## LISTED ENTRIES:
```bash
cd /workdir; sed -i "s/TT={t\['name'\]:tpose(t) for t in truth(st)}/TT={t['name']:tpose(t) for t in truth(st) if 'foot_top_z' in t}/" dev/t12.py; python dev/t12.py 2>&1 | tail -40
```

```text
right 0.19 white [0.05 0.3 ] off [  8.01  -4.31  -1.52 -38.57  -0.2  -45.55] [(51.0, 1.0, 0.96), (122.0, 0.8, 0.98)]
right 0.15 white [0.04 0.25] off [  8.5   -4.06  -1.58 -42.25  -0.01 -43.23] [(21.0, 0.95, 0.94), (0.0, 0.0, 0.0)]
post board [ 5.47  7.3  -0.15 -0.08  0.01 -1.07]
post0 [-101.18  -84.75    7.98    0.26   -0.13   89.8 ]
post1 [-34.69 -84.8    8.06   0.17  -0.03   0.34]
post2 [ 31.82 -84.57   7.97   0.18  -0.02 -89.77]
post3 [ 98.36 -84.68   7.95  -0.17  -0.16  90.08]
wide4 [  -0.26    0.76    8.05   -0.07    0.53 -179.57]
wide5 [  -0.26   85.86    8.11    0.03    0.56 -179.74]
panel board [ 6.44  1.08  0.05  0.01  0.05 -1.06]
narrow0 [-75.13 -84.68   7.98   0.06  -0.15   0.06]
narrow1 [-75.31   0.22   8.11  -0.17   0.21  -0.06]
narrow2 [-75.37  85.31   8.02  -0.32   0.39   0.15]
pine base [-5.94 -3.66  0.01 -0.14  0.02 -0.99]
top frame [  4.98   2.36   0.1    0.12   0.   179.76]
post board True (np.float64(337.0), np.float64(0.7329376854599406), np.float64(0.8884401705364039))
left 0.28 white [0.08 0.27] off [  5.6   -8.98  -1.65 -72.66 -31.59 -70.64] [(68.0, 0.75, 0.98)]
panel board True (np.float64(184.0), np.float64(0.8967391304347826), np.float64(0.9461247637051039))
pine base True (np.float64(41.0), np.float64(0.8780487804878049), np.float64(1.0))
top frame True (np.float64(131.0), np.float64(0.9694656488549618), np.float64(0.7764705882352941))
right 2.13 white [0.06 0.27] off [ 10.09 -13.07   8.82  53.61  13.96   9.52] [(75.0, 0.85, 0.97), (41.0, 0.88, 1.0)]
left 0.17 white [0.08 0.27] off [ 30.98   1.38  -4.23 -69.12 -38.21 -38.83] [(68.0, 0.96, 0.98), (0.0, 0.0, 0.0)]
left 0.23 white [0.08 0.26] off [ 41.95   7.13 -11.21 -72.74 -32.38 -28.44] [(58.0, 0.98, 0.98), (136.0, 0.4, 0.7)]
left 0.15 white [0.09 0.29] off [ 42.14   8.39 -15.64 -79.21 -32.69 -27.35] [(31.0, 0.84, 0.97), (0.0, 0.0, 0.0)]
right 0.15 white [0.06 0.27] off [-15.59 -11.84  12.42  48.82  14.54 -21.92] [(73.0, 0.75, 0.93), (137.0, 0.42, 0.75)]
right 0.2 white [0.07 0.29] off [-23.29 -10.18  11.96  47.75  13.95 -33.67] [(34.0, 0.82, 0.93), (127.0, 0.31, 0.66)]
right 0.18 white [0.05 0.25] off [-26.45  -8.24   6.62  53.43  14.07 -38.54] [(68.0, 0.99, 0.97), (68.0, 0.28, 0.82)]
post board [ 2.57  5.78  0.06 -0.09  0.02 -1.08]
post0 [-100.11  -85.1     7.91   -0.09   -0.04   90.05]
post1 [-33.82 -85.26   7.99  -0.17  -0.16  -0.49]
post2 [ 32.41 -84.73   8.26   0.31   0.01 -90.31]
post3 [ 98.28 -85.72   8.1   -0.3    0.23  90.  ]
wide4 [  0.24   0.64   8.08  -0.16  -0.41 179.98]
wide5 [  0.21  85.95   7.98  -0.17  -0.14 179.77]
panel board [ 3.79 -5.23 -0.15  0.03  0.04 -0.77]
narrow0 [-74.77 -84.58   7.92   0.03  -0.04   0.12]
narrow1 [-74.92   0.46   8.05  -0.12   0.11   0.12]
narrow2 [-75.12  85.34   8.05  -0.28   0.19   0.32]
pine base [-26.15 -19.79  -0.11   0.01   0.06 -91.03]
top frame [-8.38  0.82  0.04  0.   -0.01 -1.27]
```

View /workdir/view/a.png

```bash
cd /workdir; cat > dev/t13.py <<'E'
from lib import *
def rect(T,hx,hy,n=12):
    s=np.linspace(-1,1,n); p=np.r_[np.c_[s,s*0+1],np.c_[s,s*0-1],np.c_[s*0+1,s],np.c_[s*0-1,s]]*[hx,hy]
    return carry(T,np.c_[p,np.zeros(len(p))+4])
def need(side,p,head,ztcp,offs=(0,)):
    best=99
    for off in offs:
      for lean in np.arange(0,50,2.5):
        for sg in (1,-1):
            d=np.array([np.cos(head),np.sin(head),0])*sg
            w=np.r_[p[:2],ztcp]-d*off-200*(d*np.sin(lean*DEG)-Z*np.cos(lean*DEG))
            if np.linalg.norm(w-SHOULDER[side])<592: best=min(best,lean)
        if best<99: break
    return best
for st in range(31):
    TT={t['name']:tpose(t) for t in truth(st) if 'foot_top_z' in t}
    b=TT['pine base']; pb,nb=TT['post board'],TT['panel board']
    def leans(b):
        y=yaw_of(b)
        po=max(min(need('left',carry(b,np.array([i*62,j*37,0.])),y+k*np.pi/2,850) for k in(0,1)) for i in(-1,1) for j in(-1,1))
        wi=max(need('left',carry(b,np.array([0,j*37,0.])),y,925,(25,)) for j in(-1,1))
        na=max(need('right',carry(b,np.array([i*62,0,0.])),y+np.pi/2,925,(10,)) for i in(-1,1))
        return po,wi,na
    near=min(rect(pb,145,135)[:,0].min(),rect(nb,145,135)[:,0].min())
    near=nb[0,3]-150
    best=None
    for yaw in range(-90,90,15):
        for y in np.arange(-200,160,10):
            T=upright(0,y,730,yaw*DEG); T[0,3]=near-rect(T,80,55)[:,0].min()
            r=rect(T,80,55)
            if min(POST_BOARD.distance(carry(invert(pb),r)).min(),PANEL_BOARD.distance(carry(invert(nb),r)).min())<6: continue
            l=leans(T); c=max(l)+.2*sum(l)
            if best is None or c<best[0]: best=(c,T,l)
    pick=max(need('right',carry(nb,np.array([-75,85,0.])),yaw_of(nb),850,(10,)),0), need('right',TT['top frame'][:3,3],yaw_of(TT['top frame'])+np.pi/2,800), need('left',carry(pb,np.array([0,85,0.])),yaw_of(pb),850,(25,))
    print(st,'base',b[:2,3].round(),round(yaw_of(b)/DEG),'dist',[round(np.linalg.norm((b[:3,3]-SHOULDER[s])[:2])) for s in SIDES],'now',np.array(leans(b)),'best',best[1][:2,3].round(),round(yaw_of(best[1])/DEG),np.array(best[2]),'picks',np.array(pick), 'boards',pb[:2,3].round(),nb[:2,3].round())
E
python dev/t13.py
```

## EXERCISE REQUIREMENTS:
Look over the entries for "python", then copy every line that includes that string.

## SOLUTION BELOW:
cd /workdir; sed -i "s/TT={t\['name'\]:tpose(t) for t in truth(st)}/TT={t['name']:tpose(t) for t in truth(st) if 'foot_top_z' in t}/" dev/t12.py; python dev/t12.py 2>&1 | tail -40
python dev/t13.py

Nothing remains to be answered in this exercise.